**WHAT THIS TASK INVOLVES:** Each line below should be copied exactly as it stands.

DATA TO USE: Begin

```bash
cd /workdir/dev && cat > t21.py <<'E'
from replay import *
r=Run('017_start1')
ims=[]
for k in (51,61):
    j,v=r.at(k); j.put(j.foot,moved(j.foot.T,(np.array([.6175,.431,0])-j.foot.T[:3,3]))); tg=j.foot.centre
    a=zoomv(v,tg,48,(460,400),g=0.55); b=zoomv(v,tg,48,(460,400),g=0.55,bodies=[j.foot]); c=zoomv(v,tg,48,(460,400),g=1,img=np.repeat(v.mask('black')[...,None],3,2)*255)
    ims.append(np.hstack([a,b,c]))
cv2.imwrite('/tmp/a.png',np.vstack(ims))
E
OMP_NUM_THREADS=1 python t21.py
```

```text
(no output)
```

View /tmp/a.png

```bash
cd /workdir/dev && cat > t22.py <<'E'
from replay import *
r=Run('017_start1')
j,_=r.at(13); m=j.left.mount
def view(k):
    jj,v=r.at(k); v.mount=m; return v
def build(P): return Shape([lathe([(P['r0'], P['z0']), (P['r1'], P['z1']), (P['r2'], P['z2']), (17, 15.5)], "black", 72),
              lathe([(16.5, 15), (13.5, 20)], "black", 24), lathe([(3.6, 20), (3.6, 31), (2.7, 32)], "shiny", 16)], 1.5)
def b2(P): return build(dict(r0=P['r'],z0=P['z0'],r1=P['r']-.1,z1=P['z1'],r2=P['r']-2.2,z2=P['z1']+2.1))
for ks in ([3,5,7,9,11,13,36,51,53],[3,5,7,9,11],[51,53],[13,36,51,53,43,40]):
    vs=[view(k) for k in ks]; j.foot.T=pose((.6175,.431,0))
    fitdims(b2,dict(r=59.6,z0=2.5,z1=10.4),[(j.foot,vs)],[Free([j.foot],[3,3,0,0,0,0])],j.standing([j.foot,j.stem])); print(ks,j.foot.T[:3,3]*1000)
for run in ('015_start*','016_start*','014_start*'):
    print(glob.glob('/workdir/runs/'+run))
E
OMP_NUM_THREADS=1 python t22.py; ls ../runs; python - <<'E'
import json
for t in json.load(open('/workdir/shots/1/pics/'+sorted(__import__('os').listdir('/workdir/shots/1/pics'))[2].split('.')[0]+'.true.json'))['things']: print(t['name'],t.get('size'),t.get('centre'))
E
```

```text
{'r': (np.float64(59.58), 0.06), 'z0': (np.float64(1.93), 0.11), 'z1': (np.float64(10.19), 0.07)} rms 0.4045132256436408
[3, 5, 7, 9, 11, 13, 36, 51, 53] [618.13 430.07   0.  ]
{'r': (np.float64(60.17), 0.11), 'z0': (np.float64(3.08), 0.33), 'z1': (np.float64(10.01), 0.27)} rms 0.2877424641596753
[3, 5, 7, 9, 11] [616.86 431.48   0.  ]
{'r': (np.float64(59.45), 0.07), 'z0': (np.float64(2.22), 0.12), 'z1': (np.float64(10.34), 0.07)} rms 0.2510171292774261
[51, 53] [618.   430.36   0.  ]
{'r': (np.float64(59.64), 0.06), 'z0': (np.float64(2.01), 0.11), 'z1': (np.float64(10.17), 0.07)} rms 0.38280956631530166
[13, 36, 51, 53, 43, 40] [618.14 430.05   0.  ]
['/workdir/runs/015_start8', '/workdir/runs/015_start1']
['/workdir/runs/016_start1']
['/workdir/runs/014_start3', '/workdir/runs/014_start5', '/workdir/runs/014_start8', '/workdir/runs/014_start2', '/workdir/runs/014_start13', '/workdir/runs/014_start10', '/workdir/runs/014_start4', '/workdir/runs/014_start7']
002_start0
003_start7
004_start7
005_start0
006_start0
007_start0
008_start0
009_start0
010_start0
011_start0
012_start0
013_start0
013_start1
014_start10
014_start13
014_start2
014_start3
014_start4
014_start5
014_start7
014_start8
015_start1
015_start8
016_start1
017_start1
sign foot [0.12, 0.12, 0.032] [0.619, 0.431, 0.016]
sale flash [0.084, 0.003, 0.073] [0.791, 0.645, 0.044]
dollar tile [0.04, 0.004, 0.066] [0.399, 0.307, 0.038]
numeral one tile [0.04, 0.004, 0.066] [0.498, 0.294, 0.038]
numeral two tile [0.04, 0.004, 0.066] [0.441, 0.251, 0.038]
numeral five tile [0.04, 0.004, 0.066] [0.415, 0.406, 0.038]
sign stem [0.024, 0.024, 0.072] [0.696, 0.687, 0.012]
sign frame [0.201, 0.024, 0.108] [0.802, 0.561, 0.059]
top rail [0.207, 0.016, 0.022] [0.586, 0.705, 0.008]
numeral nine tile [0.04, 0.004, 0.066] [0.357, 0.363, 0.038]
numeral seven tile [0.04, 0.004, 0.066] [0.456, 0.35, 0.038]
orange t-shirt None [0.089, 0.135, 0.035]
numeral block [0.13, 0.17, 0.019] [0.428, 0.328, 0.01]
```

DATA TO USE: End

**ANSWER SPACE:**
```bash
cd /workdir/dev && cat > t21.py <<'E'
from replay import *
r=Run('017_start1')
ims=[]
for k in (51,61):
    j,v=r.at(k); j.put(j.foot,moved(j.foot.T,(np.array([.6175,.431,0])-j.foot.T[:3,3]))); tg=j.foot.centre
    a=zoomv(v,tg,48,(460,400),g=0.55); b=zoomv(v,tg,48,(460,400),g=0.55,bodies=[j.foot]); c=zoomv(v,tg,48,(460,400),g=1,img=np.repeat(v.mask('black')[...,None],3,2)*255)
    ims.append(np.hstack([a,b,c]))
cv2.imwrite('/tmp/a.png',np.vstack(ims))
E
OMP_NUM_THREADS=1 python t21.py
```

```text
(no output)
```

View /tmp/a.png

```bash
cd /workdir/dev && cat > t22.py <<'E'
from replay import *
r=Run('017_start1')
j,_=r.at(13); m=j.left.mount
def view(k):
    jj,v=r.at(k); v.mount=m; return v
def build(P): return Shape([lathe([(P['r0'], P['z0']), (P['r1'], P['z1']), (P['r2'], P['z2']), (17, 15.5)], "black", 72),
              lathe([(16.5, 15), (13.5, 20)], "black", 24), lathe([(3.6, 20), (3.6, 31), (2.7, 32)], "shiny", 16)], 1.5)
def b2(P): return build(dict(r0=P['r'],z0=P['z0'],r1=P['r']-.1,z1=P['z1'],r2=P['r']-2.2,z2=P['z1']+2.1))
for ks in ([3,5,7,9,11,13,36,51,53],[3,5,7,9,11],[51,53],[13,36,51,53,43,40]):
    vs=[view(k) for k in ks]; j.foot.T=pose((.6175,.431,0))
    fitdims(b2,dict(r=59.6,z0=2.5,z1=10.4),[(j.foot,vs)],[Free([j.foot],[3,3,0,0,0,0])],j.standing([j.foot,j.stem])); print(ks,j.foot.T[:3,3]*1000)
for run in ('015_start*','016_start*','014_start*'):
    print(glob.glob('/workdir/runs/'+run))
E
OMP_NUM_THREADS=1 python t22.py; ls ../runs; python - <<'E'
import json
for t in json.load(open('/workdir/shots/1/pics/'+sorted(__import__('os').listdir('/workdir/shots/1/pics'))[2].split('.')[0]+'.true.json'))['things']: print(t['name'],t.get('size'),t.get('centre'))
E
```

```text
{'r': (np.float64(59.58), 0.06), 'z0': (np.float64(1.93), 0.11), 'z1': (np.float64(10.19), 0.07)} rms 0.4045132256436408
[3, 5, 7, 9, 11, 13, 36, 51, 53] [618.13 430.07   0.  ]
{'r': (np.float64(60.17), 0.11), 'z0': (np.float64(3.08), 0.33), 'z1': (np.float64(10.01), 0.27)} rms 0.2877424641596753
[3, 5, 7, 9, 11] [616.86 431.48   0.  ]
{'r': (np.float64(59.45), 0.07), 'z0': (np.float64(2.22), 0.12), 'z1': (np.float64(10.34), 0.07)} rms 0.2510171292774261
[51, 53] [618.   430.36   0.  ]
{'r': (np.float64(59.64), 0.06), 'z0': (np.float64(2.01), 0.11), 'z1': (np.float64(10.17), 0.07)} rms 0.38280956631530166
[13, 36, 51, 53, 43, 40] [618.14 430.05   0.  ]
['/workdir/runs/015_start8', '/workdir/runs/015_start1']
['/workdir/runs/016_start1']
['/workdir/runs/014_start3', '/workdir/runs/014_start5', '/workdir/runs/014_start8', '/workdir/runs/014_start2', '/workdir/runs/014_start13', '/workdir/runs/014_start10', '/workdir/runs/014_start4', '/workdir/runs/014_start7']
002_start0
003_start7
004_start7
005_start0
006_start0
007_start0
008_start0
009_start0
010_start0
011_start0
012_start0
013_start0
013_start1
014_start10
014_start13
014_start2
014_start3
014_start4
014_start5
014_start7
014_start8
015_start1
015_start8
016_start1
017_start1
sign foot [0.12, 0.12, 0.032] [0.619, 0.431, 0.016]
sale flash [0.084, 0.003, 0.073] [0.791, 0.645, 0.044]
dollar tile [0.04, 0.004, 0.066] [0.399, 0.307, 0.038]
numeral one tile [0.04, 0.004, 0.066] [0.498, 0.294, 0.038]
numeral two tile [0.04, 0.004, 0.066] [0.441, 0.251, 0.038]
numeral five tile [0.04, 0.004, 0.066] [0.415, 0.406, 0.038]
sign stem [0.024, 0.024, 0.072] [0.696, 0.687, 0.012]
sign frame [0.201, 0.024, 0.108] [0.802, 0.561, 0.059]
top rail [0.207, 0.016, 0.022] [0.586, 0.705, 0.008]
numeral nine tile [0.04, 0.004, 0.066] [0.357, 0.363, 0.038]
numeral seven tile [0.04, 0.004, 0.066] [0.456, 0.35, 0.038]
orange t-shirt None [0.089, 0.135, 0.035]
numeral block [0.13, 0.17, 0.019] [0.428, 0.328, 0.01]
```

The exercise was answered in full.